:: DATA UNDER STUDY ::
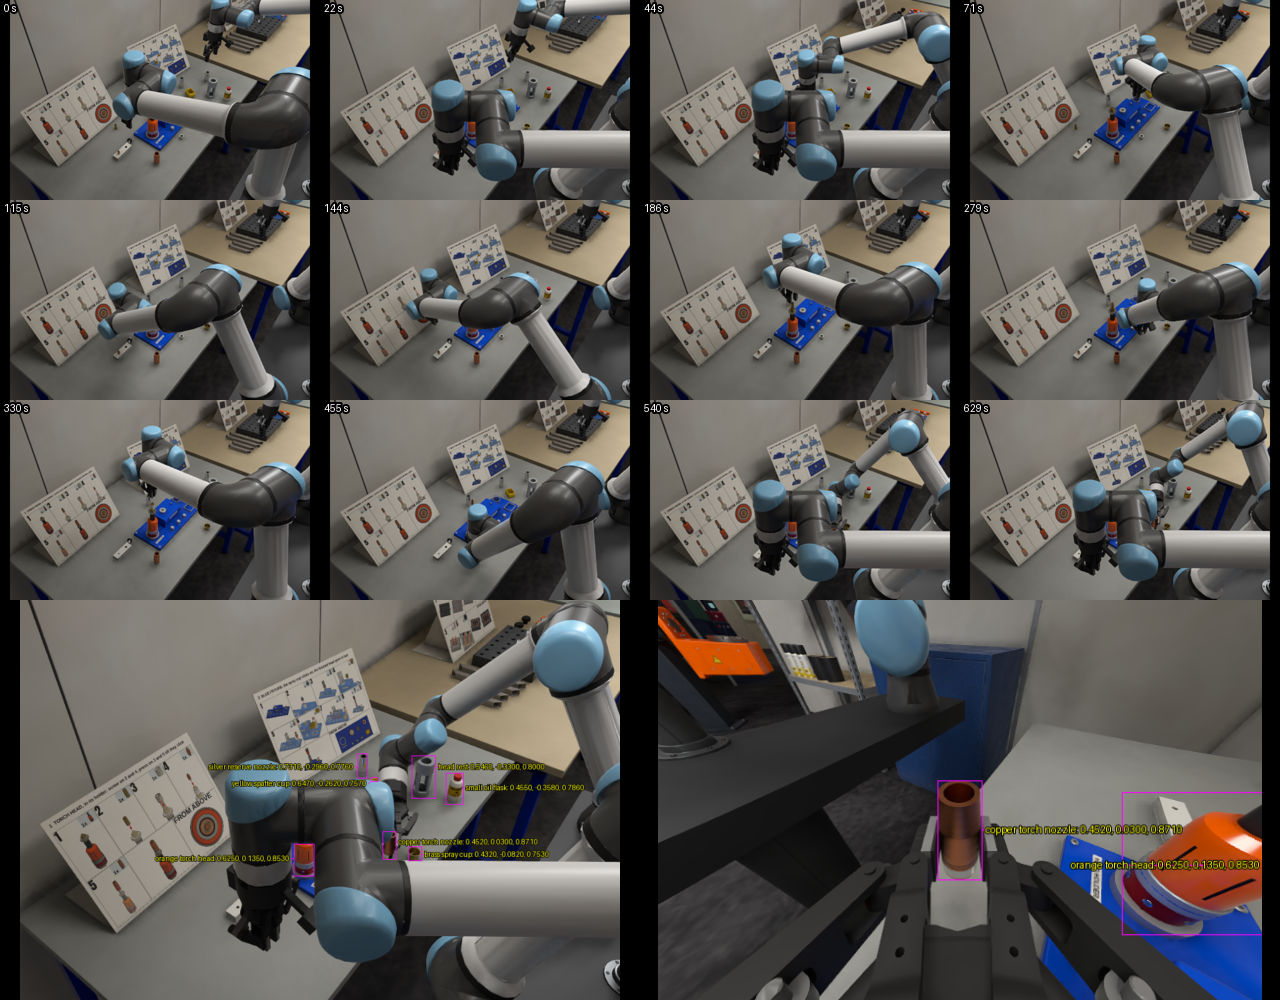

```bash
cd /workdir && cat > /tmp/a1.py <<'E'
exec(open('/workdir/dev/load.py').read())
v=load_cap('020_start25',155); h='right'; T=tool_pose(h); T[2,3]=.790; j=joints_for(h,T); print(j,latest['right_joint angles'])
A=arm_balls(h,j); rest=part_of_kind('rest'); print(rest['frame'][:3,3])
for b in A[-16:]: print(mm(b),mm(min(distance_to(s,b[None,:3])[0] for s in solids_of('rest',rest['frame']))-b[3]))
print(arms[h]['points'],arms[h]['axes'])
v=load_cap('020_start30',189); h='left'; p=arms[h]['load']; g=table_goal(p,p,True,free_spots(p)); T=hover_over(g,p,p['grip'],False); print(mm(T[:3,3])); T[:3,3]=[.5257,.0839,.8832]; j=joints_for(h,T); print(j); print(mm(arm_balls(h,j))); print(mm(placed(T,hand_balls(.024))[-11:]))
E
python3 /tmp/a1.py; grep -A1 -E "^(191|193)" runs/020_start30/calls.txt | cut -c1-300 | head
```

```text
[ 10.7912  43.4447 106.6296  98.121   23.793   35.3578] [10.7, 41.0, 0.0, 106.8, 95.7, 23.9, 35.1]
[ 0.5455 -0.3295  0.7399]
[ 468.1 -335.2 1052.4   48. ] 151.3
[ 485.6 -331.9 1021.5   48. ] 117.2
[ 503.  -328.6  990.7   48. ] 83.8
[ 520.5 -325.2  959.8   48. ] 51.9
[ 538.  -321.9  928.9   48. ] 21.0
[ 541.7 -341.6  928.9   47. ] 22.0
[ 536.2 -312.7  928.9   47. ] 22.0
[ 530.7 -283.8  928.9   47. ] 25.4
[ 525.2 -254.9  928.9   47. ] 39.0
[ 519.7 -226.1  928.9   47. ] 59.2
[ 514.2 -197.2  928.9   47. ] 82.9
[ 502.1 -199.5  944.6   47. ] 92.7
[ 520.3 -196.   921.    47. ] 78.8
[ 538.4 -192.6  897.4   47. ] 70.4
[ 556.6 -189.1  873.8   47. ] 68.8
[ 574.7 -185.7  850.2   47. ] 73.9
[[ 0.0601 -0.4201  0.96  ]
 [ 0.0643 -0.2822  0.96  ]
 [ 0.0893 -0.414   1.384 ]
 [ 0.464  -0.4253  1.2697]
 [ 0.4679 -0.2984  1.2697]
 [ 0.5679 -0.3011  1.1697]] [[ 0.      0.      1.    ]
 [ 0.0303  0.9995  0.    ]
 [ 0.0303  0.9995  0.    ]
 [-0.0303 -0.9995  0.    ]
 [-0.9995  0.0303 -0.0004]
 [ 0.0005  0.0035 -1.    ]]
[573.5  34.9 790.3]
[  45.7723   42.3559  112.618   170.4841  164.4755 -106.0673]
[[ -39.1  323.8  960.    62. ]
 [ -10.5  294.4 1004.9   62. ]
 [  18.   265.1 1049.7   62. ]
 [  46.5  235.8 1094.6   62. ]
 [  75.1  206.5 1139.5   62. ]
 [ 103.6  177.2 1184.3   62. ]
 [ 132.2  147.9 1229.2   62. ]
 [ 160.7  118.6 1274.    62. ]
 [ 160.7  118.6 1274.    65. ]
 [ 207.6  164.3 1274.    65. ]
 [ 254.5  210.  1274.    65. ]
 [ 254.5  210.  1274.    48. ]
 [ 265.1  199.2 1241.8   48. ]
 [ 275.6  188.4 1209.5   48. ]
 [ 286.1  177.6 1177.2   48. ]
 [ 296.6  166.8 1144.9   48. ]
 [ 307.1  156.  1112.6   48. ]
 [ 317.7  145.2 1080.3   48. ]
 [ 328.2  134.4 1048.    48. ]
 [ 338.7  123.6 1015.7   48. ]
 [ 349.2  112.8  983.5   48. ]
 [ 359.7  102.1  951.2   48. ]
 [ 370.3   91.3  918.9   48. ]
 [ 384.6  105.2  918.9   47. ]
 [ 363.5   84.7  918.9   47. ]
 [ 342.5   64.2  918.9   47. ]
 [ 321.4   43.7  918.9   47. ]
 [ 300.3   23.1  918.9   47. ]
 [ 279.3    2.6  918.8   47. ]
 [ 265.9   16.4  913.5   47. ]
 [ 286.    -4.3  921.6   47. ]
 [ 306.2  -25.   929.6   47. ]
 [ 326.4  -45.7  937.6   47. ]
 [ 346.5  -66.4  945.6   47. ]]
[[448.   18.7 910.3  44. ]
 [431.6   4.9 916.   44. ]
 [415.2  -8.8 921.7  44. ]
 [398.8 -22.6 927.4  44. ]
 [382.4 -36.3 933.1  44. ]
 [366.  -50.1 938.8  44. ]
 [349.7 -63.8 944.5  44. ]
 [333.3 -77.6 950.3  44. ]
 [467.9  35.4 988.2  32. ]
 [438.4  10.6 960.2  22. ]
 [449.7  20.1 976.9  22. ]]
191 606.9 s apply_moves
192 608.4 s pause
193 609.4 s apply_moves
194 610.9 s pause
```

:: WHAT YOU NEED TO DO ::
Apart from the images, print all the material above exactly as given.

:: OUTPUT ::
```bash
cd /workdir && cat > /tmp/a1.py <<'E'
exec(open('/workdir/dev/load.py').read())
v=load_cap('020_start25',155); h='right'; T=tool_pose(h); T[2,3]=.790; j=joints_for(h,T); print(j,latest['right_joint angles'])
A=arm_balls(h,j); rest=part_of_kind('rest'); print(rest['frame'][:3,3])
for b in A[-16:]: print(mm(b),mm(min(distance_to(s,b[None,:3])[0] for s in solids_of('rest',rest['frame']))-b[3]))
print(arms[h]['points'],arms[h]['axes'])
v=load_cap('020_start30',189); h='left'; p=arms[h]['load']; g=table_goal(p,p,True,free_spots(p)); T=hover_over(g,p,p['grip'],False); print(mm(T[:3,3])); T[:3,3]=[.5257,.0839,.8832]; j=joints_for(h,T); print(j); print(mm(arm_balls(h,j))); print(mm(placed(T,hand_balls(.024))[-11:]))
E
python3 /tmp/a1.py; grep -A1 -E "^(191|193)" runs/020_start30/calls.txt | cut -c1-300 | head
```

```text
[ 10.7912  43.4447 106.6296  98.121   23.793   35.3578] [10.7, 41.0, 0.0, 106.8, 95.7, 23.9, 35.1]
[ 0.5455 -0.3295  0.7399]
[ 468.1 -335.2 1052.4   48. ] 151.3
[ 485.6 -331.9 1021.5   48. ] 117.2
[ 503.  -328.6  990.7   48. ] 83.8
[ 520.5 -325.2  959.8   48. ] 51.9
[ 538.  -321.9  928.9   48. ] 21.0
[ 541.7 -341.6  928.9   47. ] 22.0
[ 536.2 -312.7  928.9   47. ] 22.0
[ 530.7 -283.8  928.9   47. ] 25.4
[ 525.2 -254.9  928.9   47. ] 39.0
[ 519.7 -226.1  928.9   47. ] 59.2
[ 514.2 -197.2  928.9   47. ] 82.9
[ 502.1 -199.5  944.6   47. ] 92.7
[ 520.3 -196.   921.    47. ] 78.8
[ 538.4 -192.6  897.4   47. ] 70.4
[ 556.6 -189.1  873.8   47. ] 68.8
[ 574.7 -185.7  850.2   47. ] 73.9
[[ 0.0601 -0.4201  0.96  ]
 [ 0.0643 -0.2822  0.96  ]
 [ 0.0893 -0.414   1.384 ]
 [ 0.464  -0.4253  1.2697]
 [ 0.4679 -0.2984  1.2697]
 [ 0.5679 -0.3011  1.1697]] [[ 0.      0.      1.    ]
 [ 0.0303  0.9995  0.    ]
 [ 0.0303  0.9995  0.    ]
 [-0.0303 -0.9995  0.    ]
 [-0.9995  0.0303 -0.0004]
 [ 0.0005  0.0035 -1.    ]]
[573.5  34.9 790.3]
[  45.7723   42.3559  112.618   170.4841  164.4755 -106.0673]
[[ -39.1  323.8  960.    62. ]
 [ -10.5  294.4 1004.9   62. ]
 [  18.   265.1 1049.7   62. ]
 [  46.5  235.8 1094.6   62. ]
 [  75.1  206.5 1139.5   62. ]
 [ 103.6  177.2 1184.3   62. ]
 [ 132.2  147.9 1229.2   62. ]
 [ 160.7  118.6 1274.    62. ]
 [ 160.7  118.6 1274.    65. ]
 [ 207.6  164.3 1274.    65. ]
 [ 254.5  210.  1274.    65. ]
 [ 254.5  210.  1274.    48. ]
 [ 265.1  199.2 1241.8   48. ]
 [ 275.6  188.4 1209.5   48. ]
 [ 286.1  177.6 1177.2   48. ]
 [ 296.6  166.8 1144.9   48. ]
 [ 307.1  156.  1112.6   48. ]
 [ 317.7  145.2 1080.3   48. ]
 [ 328.2  134.4 1048.    48. ]
 [ 338.7  123.6 1015.7   48. ]
 [ 349.2  112.8  983.5   48. ]
 [ 359.7  102.1  951.2   48. ]
 [ 370.3   91.3  918.9   48. ]
 [ 384.6  105.2  918.9   47. ]
 [ 363.5   84.7  918.9   47. ]
 [ 342.5   64.2  918.9   47. ]
 [ 321.4   43.7  918.9   47. ]
 [ 300.3   23.1  918.9   47. ]
 [ 279.3    2.6  918.8   47. ]
 [ 265.9   16.4  913.5   47. ]
 [ 286.    -4.3  921.6   47. ]
 [ 306.2  -25.   929.6   47. ]
 [ 326.4  -45.7  937.6   47. ]
 [ 346.5  -66.4  945.6   47. ]]
[[448.   18.7 910.3  44. ]
 [431.6   4.9 916.   44. ]
 [415.2  -8.8 921.7  44. ]
 [398.8 -22.6 927.4  44. ]
 [382.4 -36.3 933.1  44. ]
 [366.  -50.1 938.8  44. ]
 [349.7 -63.8 944.5  44. ]
 [333.3 -77.6 950.3  44. ]
 [467.9  35.4 988.2  32. ]
 [438.4  10.6 960.2  22. ]
 [449.7  20.1 976.9  22. ]]
191 606.9 s apply_moves
192 608.4 s pause
193 609.4 s apply_moves
194 610.9 s pause
```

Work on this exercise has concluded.